It’s been 17 years since “Mr. Show” rode off into the TV
sunset, becoming almost legendary in an instant. The HBO sketch comedy program pushed
boundaries and made David Cross and Bob Odenkirk celebrities, at least in
certain circles, for their incredible wit and willingness to try different
kinds of comedy on TV. What they did with “Mr. Show” is the closest that
television has come to a show device called a “Harold” in improvised comedy. In
a Harold, sketches don’t just stand alone, they callback to each other thematically
or literally, and often exist within a specific structure of comedy. “Mr. Show”
was never that structured, but for viewers who had grown up on shows like “Saturday
Night Live,” in which one sketch never comments on or calls back to another, it
was daring stuff. And HBO’s license to offend gave Odenkirk and Cross the
freedom comedians often need to do brilliant work. For the nearly two decades
since, as the two have gone on to co-star in two of the most important shows of
the current era in TV (“Breaking Bad” & “Arrested Development”), we’ve held
out hope that “Mr. Show” would rise again. They did a tour and a really bad
movie (“Run Ronnie Run”), but it took until this week in late 2015 for “Mr.
Show” to rise again in the form of “With Bob and David,” a four-episode
mini-series to premiere on Netflix in its entirety this Friday.
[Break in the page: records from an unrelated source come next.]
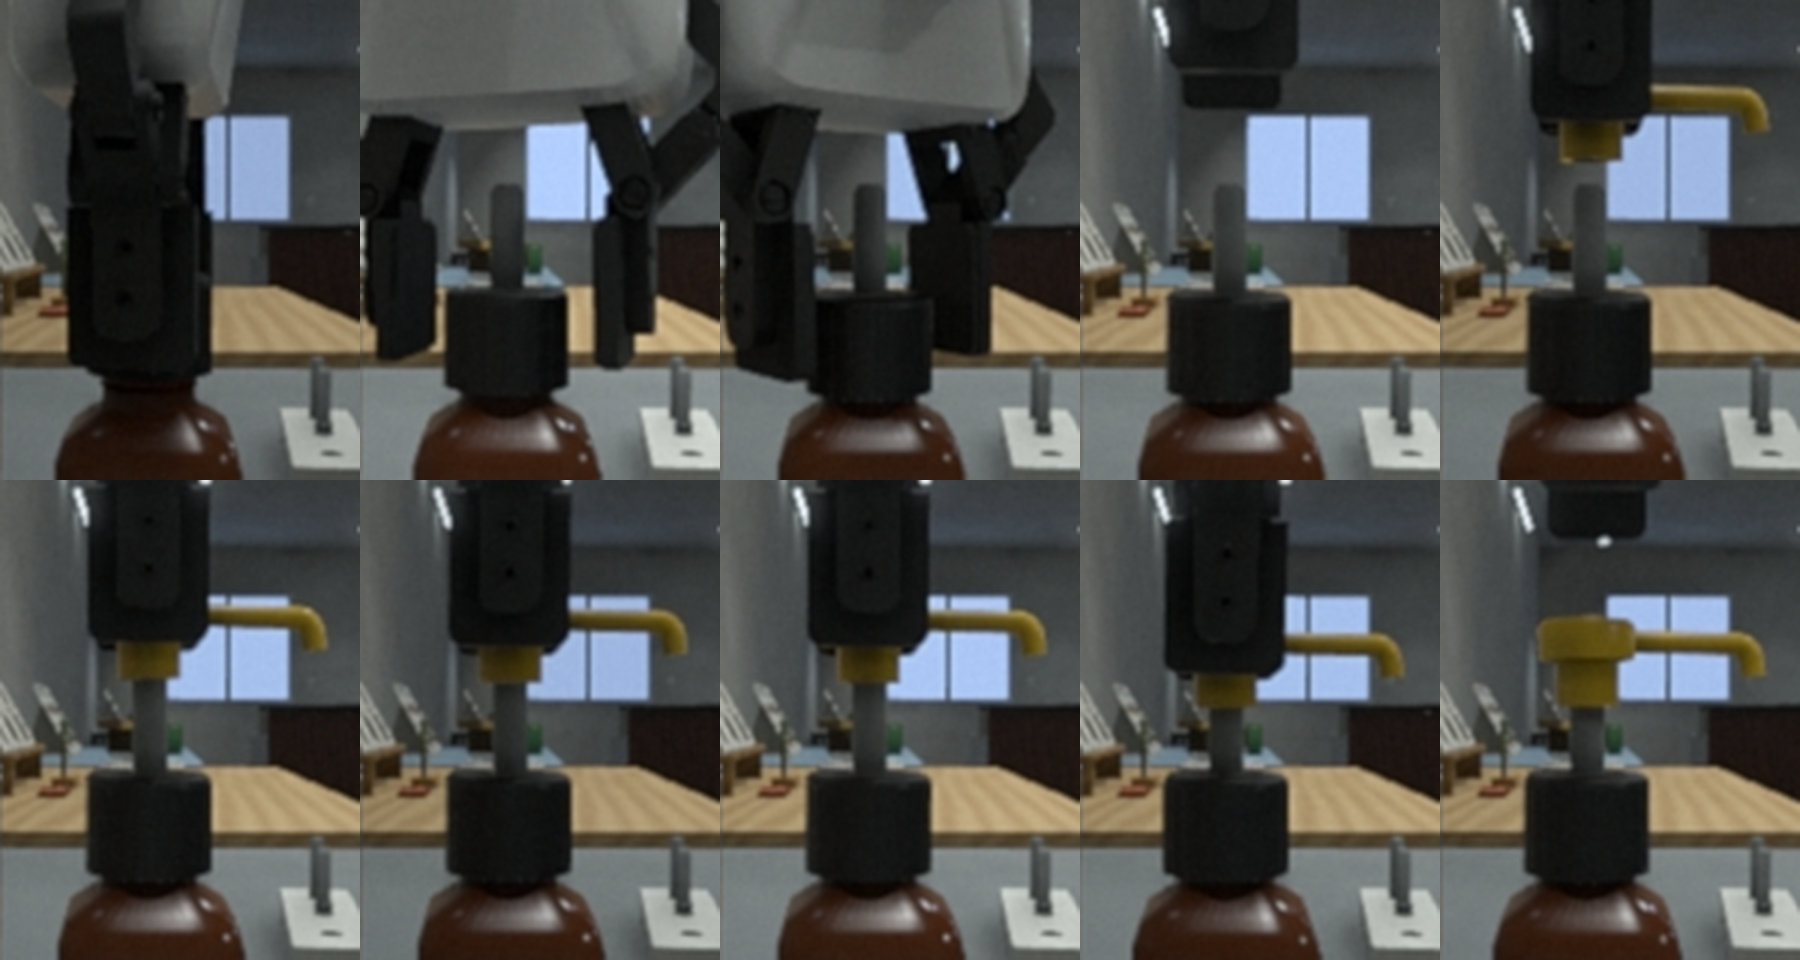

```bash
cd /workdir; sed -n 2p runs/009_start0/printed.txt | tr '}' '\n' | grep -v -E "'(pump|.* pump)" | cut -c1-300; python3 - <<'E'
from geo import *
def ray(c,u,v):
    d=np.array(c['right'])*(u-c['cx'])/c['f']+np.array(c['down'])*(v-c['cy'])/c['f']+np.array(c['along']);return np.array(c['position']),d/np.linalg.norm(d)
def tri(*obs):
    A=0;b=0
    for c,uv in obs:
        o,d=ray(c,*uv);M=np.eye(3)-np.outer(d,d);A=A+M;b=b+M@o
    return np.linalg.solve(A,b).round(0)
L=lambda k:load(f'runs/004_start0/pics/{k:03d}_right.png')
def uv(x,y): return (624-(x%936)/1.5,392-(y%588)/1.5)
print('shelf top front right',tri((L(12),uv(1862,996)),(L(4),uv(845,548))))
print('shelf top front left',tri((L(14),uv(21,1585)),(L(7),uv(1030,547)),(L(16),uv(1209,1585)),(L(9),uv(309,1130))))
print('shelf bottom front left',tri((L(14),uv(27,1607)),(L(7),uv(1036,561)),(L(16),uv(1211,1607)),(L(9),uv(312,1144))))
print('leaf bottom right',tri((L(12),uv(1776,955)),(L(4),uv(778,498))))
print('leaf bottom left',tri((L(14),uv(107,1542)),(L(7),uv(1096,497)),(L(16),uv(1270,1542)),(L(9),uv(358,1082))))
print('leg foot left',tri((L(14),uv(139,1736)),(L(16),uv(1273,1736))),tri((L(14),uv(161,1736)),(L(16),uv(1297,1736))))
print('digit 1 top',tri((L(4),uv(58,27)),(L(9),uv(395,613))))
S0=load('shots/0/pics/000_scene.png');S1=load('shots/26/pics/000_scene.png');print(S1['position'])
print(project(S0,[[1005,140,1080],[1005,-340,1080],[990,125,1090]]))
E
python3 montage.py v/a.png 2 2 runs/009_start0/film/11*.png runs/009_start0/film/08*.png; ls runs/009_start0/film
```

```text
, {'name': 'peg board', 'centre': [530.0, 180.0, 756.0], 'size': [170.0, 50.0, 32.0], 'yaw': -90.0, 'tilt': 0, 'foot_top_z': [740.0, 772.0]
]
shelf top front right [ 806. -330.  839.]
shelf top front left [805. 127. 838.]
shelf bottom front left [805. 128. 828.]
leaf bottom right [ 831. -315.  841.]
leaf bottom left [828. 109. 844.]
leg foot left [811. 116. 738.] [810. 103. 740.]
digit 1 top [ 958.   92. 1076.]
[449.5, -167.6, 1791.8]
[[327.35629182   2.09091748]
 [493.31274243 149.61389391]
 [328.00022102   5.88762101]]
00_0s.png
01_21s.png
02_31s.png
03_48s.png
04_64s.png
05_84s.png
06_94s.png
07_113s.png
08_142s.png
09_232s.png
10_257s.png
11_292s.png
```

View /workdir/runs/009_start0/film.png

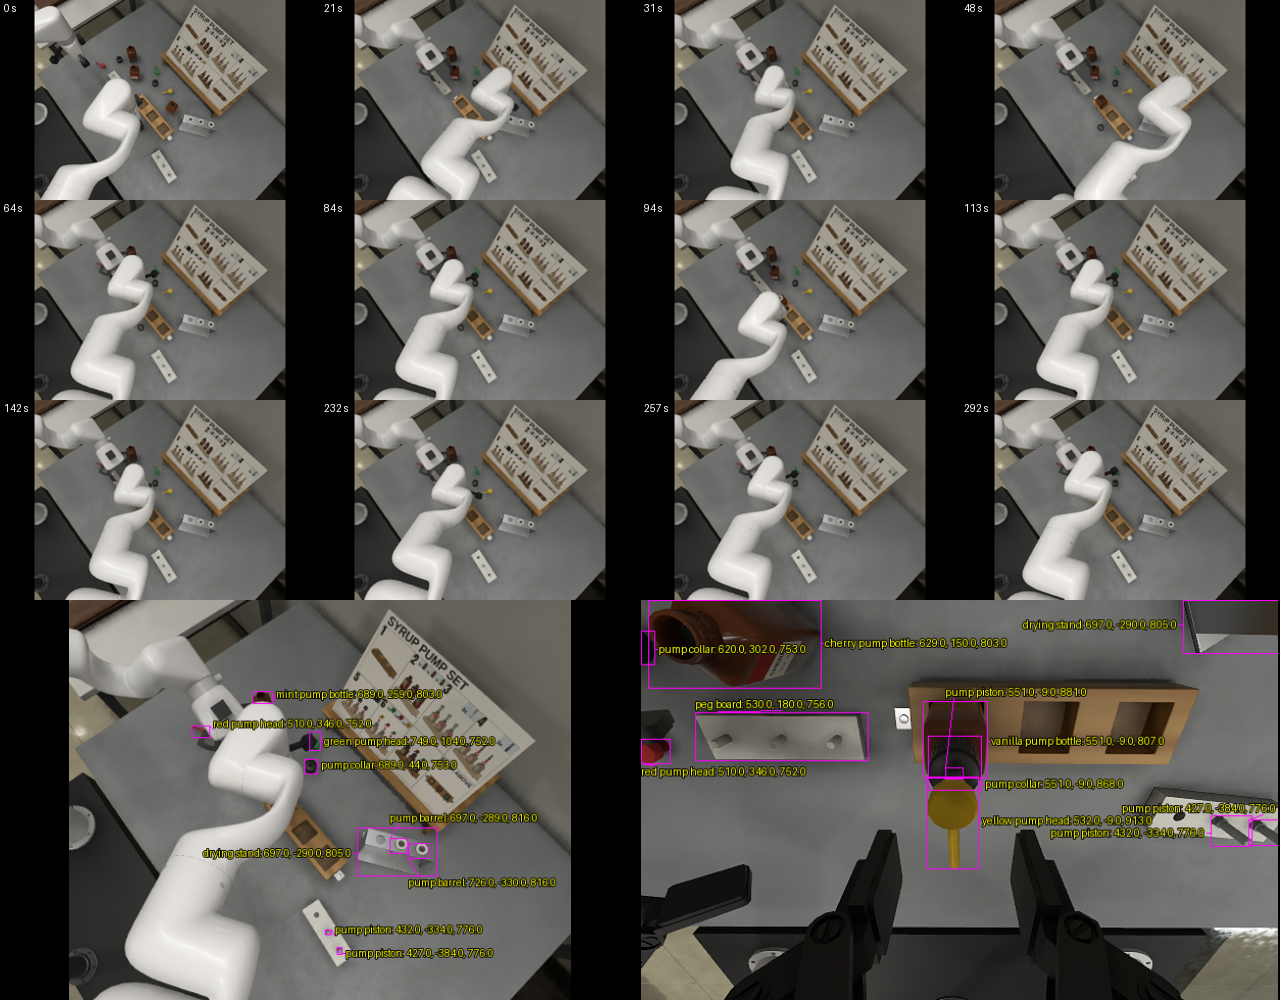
From the two episodes I’ve seen, “With Bob and David”
definitely has a similar sense of humor to “Mr. Show” but a different tone. It
feels more like a casual affair, something that Odenkirk and Cross did on a
break from things they take more seriously. They are such brilliant writers and
comedians that their talents make the result of that “break project”
entertaining, but one wonders how this might have turned out with a bit more
concerted effort. It’s so loose and fast and strange that some will embrace the show for
it its sheer oddity—not to mention its willingness to offend, which could get
the pair in a bit of hot take trouble—but it’s a show that I worry will be a
little too inconsequential for the legend of Bob and David. Four mostly-funny
half-hour episodes are nice, but they’re nothing compared to what “Mr. Show”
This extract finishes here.